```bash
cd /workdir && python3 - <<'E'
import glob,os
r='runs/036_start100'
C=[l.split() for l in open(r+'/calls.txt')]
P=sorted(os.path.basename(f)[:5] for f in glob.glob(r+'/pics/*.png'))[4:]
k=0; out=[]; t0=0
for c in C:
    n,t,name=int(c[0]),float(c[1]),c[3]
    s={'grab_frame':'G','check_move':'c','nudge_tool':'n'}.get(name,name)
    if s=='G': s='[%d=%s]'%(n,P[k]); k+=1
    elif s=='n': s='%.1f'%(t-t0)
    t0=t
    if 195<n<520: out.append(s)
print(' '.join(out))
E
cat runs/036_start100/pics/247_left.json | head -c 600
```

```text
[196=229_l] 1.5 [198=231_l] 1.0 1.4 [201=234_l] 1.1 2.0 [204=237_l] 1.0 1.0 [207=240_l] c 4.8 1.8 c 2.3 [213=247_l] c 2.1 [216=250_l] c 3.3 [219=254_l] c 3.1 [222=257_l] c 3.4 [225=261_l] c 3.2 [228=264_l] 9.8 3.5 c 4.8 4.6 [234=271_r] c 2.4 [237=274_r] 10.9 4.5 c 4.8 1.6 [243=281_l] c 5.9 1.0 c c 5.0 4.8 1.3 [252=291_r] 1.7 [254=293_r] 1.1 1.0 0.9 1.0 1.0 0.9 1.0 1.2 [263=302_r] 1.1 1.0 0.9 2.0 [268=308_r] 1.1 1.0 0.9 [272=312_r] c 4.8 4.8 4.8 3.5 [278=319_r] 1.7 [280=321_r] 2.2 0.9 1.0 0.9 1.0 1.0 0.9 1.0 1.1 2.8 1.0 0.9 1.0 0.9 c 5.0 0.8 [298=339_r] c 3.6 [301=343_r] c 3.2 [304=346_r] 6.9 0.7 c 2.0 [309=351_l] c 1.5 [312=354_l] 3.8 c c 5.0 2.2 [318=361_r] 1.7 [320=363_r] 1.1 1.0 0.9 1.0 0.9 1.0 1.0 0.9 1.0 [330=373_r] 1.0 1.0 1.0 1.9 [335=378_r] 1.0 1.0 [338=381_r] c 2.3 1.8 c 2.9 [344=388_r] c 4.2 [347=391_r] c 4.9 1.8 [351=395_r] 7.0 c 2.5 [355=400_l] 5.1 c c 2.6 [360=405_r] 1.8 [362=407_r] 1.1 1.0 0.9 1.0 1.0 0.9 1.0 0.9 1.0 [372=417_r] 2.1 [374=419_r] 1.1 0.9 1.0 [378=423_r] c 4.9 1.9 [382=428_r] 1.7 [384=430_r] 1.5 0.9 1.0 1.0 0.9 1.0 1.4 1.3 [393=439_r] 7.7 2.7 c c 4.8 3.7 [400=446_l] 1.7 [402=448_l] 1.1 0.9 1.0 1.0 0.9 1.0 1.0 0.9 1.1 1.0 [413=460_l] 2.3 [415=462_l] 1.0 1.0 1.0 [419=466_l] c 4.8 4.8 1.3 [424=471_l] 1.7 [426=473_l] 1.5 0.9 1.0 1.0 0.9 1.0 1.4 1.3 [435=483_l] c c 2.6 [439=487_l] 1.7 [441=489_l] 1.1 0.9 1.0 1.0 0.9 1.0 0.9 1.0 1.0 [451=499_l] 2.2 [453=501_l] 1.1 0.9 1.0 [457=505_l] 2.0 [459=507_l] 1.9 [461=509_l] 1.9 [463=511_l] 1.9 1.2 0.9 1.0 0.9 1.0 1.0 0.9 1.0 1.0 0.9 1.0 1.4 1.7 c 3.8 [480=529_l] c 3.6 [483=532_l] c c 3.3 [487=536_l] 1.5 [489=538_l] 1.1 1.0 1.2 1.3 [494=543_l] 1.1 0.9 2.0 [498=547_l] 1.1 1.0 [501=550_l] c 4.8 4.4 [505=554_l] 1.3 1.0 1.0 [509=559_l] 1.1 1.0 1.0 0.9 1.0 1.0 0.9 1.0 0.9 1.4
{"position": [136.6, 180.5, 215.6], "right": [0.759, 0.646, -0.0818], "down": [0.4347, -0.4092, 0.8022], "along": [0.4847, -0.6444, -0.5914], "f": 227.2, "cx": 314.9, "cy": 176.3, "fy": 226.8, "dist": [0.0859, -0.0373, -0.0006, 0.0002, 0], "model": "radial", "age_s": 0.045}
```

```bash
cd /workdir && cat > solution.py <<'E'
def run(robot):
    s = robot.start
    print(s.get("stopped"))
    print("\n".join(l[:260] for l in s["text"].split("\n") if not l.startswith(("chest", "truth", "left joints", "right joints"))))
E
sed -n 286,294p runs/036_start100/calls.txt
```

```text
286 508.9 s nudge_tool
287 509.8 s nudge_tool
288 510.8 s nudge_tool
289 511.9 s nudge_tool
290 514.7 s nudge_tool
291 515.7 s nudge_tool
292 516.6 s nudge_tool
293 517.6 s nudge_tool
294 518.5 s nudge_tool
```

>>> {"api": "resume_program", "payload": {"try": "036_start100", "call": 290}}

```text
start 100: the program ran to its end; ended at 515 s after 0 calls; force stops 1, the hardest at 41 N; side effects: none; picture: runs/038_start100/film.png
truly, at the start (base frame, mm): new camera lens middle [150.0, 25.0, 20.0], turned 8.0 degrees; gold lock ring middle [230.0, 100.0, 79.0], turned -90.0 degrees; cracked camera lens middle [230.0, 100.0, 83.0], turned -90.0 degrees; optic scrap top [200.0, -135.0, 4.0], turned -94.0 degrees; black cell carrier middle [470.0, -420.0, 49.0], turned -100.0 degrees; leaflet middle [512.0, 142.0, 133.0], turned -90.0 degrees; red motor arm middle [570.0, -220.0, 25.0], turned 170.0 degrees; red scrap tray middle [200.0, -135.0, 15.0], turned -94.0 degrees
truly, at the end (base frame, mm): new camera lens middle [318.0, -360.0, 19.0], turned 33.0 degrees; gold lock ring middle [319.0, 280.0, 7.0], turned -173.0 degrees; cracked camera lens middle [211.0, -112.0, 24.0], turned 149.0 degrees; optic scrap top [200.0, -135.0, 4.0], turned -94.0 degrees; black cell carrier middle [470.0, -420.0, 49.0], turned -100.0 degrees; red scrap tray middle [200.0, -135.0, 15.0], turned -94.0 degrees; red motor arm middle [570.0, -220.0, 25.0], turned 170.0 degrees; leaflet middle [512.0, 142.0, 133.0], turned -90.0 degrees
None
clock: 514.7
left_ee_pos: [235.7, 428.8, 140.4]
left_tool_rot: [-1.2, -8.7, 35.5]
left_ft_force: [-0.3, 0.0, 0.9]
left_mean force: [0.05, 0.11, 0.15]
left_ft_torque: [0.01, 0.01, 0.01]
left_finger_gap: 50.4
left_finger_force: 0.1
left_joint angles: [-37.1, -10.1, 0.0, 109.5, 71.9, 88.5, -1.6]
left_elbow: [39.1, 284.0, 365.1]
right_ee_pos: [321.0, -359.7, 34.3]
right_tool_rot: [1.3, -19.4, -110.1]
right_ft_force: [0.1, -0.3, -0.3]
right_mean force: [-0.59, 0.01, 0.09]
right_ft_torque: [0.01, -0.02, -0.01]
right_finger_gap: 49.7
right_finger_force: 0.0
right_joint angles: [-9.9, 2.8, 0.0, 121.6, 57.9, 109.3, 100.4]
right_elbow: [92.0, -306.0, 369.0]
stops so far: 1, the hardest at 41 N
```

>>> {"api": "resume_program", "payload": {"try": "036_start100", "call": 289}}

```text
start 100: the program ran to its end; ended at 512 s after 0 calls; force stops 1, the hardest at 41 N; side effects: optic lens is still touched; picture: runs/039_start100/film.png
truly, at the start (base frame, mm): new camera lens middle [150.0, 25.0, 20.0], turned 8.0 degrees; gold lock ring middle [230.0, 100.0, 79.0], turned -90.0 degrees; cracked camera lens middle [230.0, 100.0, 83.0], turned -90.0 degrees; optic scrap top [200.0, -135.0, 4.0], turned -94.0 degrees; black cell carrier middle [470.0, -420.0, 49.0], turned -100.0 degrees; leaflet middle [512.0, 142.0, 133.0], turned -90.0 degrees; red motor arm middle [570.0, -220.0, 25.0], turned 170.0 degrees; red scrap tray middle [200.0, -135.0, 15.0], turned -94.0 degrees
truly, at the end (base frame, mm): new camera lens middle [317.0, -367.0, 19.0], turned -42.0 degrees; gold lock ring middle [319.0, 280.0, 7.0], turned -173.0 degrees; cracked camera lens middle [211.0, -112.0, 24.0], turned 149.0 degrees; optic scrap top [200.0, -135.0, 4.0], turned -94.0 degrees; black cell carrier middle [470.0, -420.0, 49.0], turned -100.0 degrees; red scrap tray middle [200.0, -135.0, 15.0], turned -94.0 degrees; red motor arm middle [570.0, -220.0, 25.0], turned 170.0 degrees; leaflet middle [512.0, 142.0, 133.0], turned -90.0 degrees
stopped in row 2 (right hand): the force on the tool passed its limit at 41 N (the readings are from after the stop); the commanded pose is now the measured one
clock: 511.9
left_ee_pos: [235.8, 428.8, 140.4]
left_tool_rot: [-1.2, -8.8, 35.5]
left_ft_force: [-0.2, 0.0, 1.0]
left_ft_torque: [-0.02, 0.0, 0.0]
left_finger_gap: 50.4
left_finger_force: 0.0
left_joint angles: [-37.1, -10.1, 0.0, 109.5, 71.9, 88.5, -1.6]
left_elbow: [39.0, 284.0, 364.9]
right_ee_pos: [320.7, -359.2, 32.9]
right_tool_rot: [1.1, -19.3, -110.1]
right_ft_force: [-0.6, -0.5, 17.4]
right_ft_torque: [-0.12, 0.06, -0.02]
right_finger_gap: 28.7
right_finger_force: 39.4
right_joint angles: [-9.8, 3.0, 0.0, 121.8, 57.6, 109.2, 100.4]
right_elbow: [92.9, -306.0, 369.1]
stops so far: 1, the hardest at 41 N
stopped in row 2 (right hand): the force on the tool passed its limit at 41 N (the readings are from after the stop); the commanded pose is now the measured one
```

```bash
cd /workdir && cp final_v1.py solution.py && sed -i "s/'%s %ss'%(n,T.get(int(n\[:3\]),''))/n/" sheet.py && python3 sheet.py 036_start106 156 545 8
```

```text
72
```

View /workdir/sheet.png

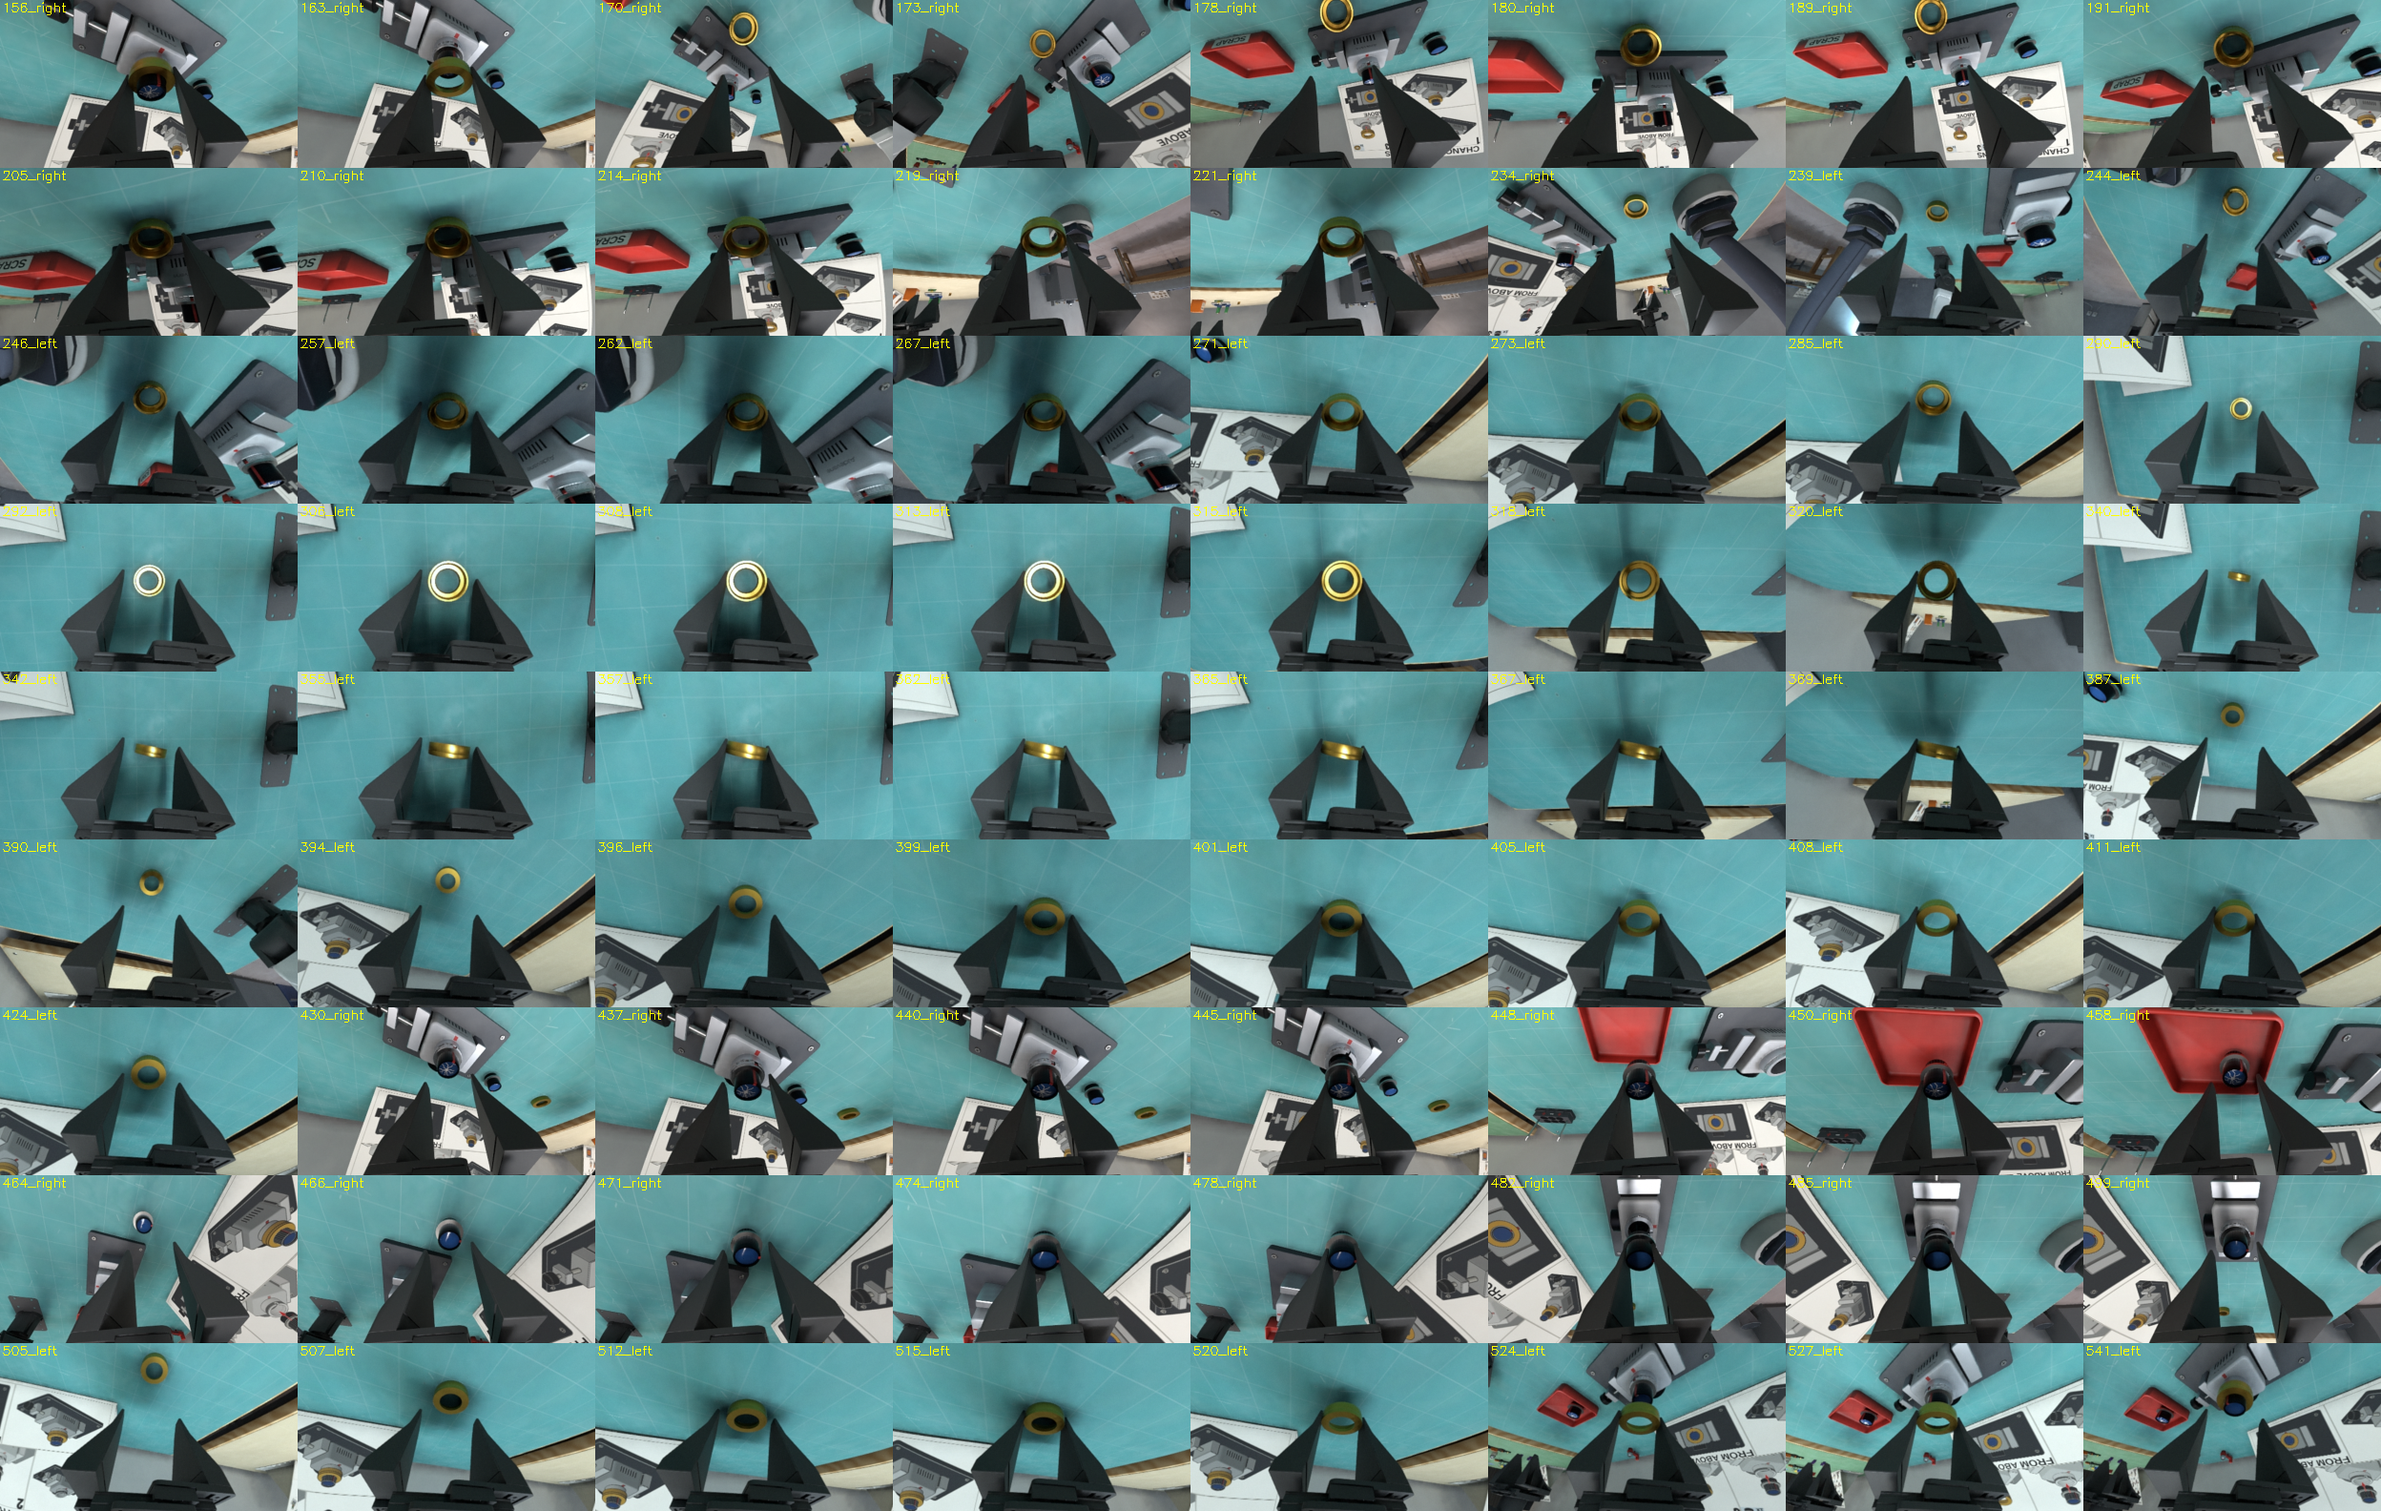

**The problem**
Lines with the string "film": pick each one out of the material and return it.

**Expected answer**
start 100: the program ran to its end; ended at 515 s after 0 calls; force stops 1, the hardest at 41 N; side effects: none; picture: runs/038_start100/film.png
start 100: the program ran to its end; ended at 512 s after 0 calls; force stops 1, the hardest at 41 N; side effects: optic lens is still touched; picture: runs/039_start100/film.png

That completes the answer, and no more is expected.